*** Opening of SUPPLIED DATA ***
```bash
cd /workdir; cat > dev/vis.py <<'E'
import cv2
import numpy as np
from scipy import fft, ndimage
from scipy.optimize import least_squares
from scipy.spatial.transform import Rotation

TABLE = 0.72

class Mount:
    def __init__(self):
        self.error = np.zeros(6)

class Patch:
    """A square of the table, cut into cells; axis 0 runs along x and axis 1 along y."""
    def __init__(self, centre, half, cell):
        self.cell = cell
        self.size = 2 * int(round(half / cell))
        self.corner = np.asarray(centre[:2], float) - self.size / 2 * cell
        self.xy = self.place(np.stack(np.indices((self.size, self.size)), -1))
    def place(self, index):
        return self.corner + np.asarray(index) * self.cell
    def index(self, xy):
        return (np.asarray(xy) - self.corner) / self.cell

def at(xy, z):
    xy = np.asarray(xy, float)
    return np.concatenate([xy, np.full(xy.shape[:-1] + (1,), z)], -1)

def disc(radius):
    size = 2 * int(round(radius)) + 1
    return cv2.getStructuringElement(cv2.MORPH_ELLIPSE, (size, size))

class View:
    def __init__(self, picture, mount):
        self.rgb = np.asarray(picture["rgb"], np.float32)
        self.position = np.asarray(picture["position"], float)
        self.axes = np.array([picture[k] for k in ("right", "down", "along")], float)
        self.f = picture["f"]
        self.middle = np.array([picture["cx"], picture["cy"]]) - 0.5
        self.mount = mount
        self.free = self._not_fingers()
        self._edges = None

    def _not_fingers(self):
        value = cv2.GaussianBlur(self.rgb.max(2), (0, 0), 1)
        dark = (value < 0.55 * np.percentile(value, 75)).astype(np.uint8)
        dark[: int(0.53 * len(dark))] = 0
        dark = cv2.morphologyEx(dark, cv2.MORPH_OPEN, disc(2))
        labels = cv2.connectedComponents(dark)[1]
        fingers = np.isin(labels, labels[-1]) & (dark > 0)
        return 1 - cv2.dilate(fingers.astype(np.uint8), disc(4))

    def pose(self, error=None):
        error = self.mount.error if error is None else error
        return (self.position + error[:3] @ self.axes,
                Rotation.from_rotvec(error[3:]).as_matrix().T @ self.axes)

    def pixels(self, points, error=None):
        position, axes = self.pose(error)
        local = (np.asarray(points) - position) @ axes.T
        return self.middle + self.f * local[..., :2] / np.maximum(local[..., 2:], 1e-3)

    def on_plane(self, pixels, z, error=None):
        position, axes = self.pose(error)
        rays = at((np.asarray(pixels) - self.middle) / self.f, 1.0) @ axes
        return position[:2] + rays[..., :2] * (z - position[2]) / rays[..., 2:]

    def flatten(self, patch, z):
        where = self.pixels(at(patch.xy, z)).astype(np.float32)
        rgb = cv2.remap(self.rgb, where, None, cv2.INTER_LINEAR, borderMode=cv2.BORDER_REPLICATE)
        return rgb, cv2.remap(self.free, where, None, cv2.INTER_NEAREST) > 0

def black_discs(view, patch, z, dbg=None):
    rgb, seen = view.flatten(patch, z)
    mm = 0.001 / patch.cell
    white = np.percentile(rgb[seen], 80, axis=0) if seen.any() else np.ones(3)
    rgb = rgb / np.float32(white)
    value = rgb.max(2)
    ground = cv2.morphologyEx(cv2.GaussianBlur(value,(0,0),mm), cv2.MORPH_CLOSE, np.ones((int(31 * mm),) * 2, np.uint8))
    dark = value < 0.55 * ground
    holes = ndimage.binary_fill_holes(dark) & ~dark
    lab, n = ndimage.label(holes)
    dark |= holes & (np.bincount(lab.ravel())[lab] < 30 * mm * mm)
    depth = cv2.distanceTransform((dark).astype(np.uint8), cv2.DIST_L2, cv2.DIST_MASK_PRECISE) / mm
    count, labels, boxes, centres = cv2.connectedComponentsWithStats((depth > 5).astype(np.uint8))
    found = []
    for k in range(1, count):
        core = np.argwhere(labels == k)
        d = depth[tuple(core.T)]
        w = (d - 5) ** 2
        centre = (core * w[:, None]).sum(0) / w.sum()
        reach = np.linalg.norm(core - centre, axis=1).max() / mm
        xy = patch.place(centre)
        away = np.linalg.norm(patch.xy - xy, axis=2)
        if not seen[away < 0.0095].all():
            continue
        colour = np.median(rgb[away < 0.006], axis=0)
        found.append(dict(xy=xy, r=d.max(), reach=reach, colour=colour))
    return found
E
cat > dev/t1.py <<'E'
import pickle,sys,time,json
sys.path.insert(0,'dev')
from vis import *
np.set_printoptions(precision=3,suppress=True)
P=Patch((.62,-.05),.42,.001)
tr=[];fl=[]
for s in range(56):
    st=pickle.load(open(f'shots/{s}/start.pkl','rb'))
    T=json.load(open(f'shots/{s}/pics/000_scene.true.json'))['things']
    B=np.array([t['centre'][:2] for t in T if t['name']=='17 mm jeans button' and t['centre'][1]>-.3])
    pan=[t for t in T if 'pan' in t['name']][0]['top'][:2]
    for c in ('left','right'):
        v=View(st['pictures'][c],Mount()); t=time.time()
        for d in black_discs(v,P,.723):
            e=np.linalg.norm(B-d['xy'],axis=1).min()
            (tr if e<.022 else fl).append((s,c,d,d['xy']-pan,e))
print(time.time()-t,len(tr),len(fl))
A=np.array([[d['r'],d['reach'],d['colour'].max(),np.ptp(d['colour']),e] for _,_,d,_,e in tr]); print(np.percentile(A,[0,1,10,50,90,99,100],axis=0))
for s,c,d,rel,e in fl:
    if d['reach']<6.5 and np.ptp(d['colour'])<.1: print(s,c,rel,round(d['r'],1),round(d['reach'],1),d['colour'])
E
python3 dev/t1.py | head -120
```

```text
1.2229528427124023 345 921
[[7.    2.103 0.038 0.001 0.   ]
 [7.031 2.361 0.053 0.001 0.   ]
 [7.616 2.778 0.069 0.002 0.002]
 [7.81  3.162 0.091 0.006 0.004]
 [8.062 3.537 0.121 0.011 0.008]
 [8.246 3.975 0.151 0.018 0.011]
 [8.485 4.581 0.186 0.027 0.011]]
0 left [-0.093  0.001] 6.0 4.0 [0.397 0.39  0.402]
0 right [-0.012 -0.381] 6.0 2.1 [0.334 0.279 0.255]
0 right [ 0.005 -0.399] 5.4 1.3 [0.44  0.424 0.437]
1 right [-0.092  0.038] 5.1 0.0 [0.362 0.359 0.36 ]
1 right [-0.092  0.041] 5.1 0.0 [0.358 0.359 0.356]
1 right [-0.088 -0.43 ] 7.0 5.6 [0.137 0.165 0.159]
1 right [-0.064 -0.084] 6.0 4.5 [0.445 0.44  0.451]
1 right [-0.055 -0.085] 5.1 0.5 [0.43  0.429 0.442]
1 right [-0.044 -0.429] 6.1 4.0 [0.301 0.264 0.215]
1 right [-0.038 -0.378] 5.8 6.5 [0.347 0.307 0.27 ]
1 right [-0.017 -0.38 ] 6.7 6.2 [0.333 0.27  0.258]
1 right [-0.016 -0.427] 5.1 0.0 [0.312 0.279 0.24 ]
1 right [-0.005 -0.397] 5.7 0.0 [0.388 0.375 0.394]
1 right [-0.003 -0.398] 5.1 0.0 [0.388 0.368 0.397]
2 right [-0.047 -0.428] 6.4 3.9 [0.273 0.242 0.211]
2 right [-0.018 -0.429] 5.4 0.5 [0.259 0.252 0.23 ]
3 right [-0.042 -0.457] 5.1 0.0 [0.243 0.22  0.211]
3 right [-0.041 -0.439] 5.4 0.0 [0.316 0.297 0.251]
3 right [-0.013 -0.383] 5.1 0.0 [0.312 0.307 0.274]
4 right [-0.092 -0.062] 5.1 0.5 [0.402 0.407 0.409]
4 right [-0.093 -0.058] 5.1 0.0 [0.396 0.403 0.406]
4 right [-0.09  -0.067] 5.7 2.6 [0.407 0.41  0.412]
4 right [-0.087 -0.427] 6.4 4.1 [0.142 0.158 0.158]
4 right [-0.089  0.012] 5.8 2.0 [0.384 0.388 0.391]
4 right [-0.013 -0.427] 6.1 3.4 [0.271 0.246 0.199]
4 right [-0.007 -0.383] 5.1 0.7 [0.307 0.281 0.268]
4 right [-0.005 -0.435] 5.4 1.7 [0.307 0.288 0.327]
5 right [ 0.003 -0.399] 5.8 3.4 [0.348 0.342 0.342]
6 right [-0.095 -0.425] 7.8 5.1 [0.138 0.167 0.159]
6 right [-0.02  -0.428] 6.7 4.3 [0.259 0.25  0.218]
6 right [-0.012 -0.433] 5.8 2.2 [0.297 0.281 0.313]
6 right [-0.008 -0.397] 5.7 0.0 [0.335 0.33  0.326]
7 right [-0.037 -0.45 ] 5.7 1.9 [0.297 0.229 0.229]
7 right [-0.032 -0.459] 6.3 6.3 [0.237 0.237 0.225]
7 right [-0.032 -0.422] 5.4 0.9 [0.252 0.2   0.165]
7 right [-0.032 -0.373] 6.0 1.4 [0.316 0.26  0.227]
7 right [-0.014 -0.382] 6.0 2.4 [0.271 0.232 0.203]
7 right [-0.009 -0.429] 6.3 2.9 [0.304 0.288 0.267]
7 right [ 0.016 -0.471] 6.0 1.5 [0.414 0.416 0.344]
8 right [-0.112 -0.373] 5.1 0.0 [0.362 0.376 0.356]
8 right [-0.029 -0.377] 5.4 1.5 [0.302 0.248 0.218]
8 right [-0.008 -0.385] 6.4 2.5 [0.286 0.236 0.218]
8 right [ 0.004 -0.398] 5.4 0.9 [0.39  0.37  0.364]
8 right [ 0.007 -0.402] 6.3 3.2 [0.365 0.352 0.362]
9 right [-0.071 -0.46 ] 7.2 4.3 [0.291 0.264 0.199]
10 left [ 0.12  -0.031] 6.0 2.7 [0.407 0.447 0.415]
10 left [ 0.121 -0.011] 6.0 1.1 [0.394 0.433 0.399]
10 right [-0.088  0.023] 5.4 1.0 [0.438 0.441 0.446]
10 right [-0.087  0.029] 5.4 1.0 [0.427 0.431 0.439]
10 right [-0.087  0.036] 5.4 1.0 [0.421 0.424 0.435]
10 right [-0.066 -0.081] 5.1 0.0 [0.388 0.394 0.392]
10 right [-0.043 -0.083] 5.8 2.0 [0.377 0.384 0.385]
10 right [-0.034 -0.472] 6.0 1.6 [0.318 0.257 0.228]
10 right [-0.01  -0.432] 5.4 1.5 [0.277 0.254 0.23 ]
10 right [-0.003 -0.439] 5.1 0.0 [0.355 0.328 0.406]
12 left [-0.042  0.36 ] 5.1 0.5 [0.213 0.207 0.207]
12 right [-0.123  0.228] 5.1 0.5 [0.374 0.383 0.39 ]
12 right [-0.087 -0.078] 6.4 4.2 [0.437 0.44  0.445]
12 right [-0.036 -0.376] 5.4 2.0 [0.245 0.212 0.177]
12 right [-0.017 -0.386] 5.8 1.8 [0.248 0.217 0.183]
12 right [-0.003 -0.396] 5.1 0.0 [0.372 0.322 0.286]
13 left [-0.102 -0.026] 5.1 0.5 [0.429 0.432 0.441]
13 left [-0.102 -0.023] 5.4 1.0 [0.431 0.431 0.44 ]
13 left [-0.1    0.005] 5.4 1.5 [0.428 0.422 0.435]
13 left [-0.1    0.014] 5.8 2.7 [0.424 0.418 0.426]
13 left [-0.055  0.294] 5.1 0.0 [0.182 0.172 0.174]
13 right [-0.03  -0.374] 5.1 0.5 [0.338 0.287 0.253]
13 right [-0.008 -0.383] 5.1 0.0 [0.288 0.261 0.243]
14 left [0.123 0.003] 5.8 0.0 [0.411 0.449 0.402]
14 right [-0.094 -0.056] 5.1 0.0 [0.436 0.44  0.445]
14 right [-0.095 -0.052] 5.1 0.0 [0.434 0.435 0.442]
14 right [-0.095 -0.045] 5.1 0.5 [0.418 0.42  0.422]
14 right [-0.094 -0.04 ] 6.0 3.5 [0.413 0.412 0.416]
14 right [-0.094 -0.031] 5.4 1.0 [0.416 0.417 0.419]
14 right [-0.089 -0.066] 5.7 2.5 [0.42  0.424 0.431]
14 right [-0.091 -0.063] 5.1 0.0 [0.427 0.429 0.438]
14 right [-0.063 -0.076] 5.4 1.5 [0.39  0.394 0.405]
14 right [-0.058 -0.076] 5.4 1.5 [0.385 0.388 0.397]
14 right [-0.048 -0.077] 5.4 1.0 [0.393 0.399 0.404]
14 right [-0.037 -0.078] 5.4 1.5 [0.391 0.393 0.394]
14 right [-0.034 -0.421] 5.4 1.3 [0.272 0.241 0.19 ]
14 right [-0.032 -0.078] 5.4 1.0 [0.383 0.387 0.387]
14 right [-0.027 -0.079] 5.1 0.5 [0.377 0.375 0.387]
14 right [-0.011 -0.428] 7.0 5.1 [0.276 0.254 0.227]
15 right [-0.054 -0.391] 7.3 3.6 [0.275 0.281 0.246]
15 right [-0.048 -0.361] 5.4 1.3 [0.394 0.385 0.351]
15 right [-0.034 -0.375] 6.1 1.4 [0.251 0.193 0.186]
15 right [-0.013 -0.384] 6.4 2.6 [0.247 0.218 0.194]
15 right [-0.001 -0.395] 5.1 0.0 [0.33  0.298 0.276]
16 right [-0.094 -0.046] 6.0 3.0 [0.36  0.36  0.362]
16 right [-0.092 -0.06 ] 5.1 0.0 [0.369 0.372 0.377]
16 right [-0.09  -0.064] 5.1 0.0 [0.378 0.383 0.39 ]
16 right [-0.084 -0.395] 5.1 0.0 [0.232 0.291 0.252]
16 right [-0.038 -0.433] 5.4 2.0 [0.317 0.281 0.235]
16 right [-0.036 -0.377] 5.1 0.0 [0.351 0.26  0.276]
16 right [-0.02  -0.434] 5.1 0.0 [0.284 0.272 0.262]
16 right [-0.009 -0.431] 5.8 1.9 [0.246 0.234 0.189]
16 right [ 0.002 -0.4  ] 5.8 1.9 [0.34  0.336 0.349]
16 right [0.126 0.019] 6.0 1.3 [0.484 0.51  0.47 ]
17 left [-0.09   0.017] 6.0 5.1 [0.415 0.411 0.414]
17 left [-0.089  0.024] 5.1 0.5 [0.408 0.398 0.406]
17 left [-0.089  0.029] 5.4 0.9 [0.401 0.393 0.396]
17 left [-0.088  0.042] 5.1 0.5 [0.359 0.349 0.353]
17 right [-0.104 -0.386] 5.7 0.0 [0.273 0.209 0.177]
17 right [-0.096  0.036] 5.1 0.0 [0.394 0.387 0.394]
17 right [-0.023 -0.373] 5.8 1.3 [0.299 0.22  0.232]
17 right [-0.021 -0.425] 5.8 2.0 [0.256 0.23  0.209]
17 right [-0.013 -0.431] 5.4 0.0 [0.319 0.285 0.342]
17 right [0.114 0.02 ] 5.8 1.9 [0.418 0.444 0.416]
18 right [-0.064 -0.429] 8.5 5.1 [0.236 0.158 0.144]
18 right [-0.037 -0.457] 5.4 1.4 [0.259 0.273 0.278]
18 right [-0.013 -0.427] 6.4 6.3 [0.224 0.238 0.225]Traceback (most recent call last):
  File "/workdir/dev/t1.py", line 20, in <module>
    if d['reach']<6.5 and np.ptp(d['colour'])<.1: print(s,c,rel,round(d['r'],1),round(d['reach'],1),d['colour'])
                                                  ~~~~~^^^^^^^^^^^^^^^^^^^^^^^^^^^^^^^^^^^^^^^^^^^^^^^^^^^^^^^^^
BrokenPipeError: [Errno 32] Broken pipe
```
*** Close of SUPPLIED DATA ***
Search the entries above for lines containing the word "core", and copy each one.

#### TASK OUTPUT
        core = np.argwhere(labels == k)
        d = depth[tuple(core.T)]
        centre = (core * w[:, None]).sum(0) / w.sum()
        reach = np.linalg.norm(core - centre, axis=1).max() / mm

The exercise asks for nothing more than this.